Greg moved to Los Angeles in 1978. In his mid-twenties, he began working for a popular radio station
in Los Angeles. He wrote radio commercials, created character voices and the experience extended to his becoming a weekend
D.J. During this time, Greg disillusioned himself and lost sight of his original career plan. He
got backstage passes for concerts and hung out at parties with a few celebrities. Strangers would smile at him and
shake his hand when they recognized his voice from the radio.
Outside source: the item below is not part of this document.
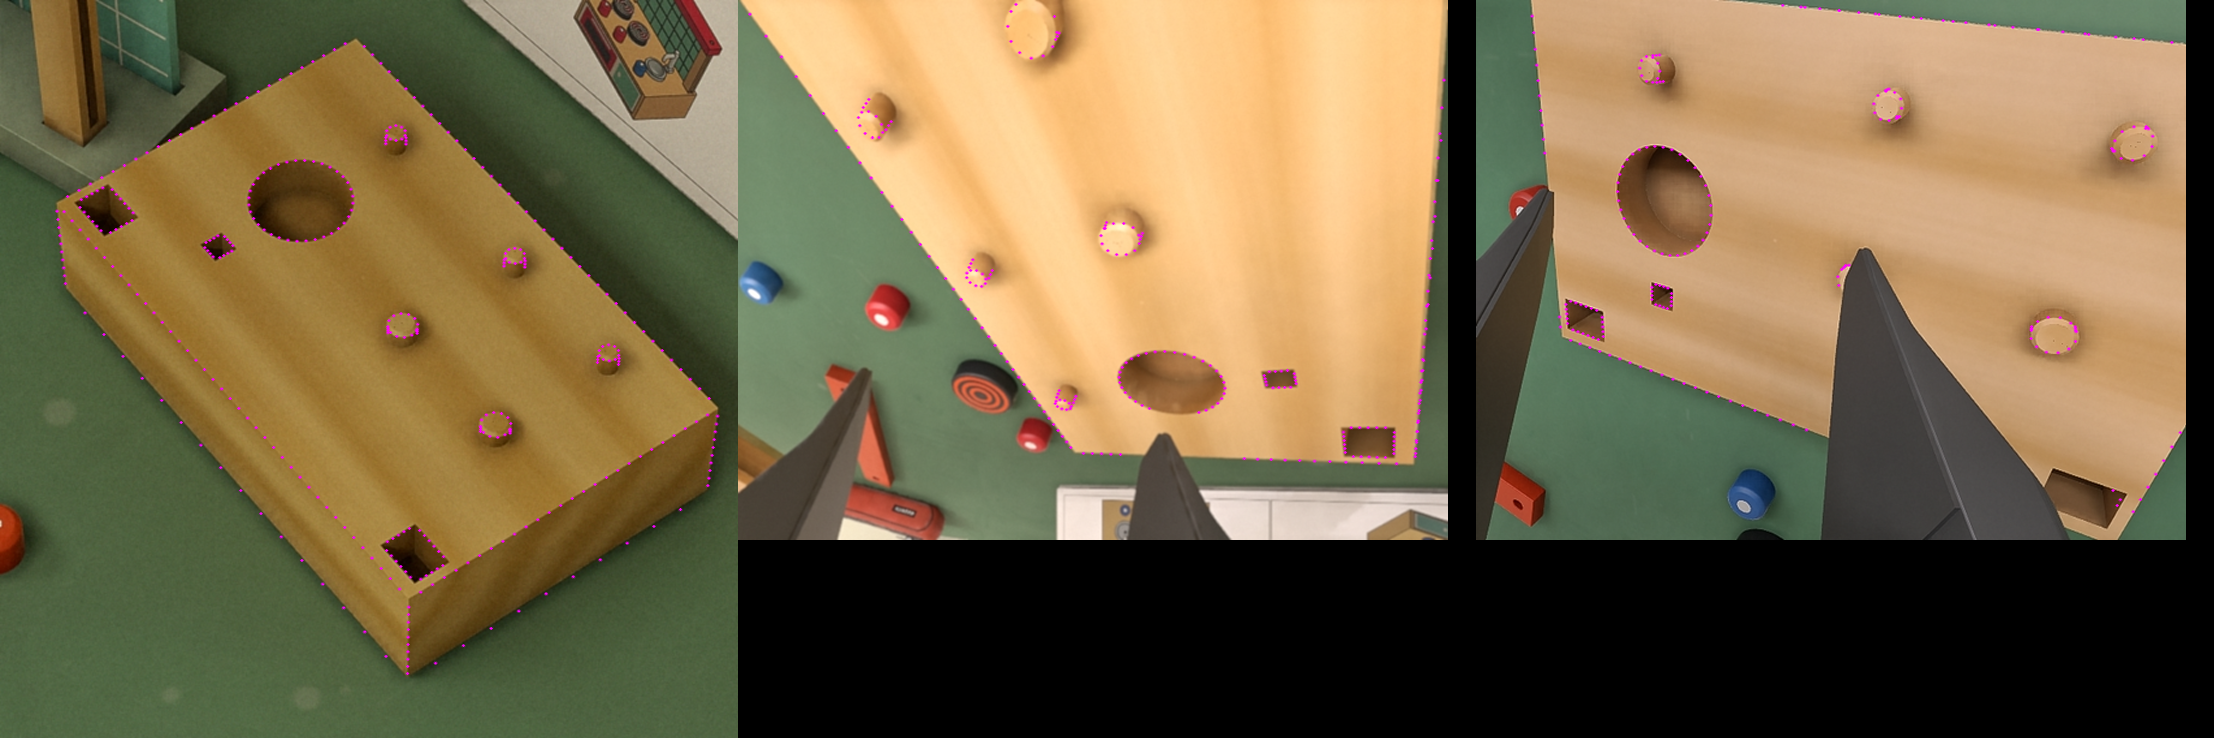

It wasn't long before business professionals from outside the station began
asking him to write and produce radio commercials for their companies. Doing this freelance work in his spare time, he made
more money and got a bigger apartment. It was only occassionally that he would think about the music he used to write or plays
he acted in. Instead of using current opportunities as experience, a form of contacts and stepping stone toward his goal, his
dreams were placed on the back burner.
He started writing freelance articles for magazines and this meant even more money. After
two years at the radio station, he started to produce a series of talk shows. He worked with professionals as lawyers, businesspeople
and doctors. Like the professionals he worked with, he was using drugs. By his late twenties in 1983, he needed and called
for help. Greg spent 28 days in a drug treatment center.
During his early acting career, he met a woman named Denise at a nightclub and they soon dated and established
a regular romantic relationship. When his son Travis was born, Greg was totally unprepared. He didn't see much of his
son in his early years. He was living in another state, trying for acting jobs and wasn't making much money. He
felt that his son may have developed anger toward him for not seeing him regularly. And this caused him to stop seeing him
at all. He thought back to when he was a child and didn't have his father there for him. But he did have Mr. Blue was there
to help shape his life.
Besides his appearances in feature films and TV movies, Greg has kept busy
during his career by playing recurring character roles on the hit TV shows that include NBC's The West Wing, The District
(CBS), The Sopranos (HBO), The West boston Republic (FOX), Dream On, Civil Wars and Hunter.
He was a regular cast member as Beach cop Garner Ellerbee on Baywatch for 6 seasons
and then Baywatch Nights. He left Baywatch Nights after its first season to pursue other interests.
Millions of Americans watched as Greg rescued Takao Hirata, a brutally beaten American motorist of Japanese
decent during the Los Angeles Riots on April 29, 1992. Greg also testified in the trial of two men in the beating of Reginald
Denny. He was later honored by the city of Los Angeles for his actions during the riots.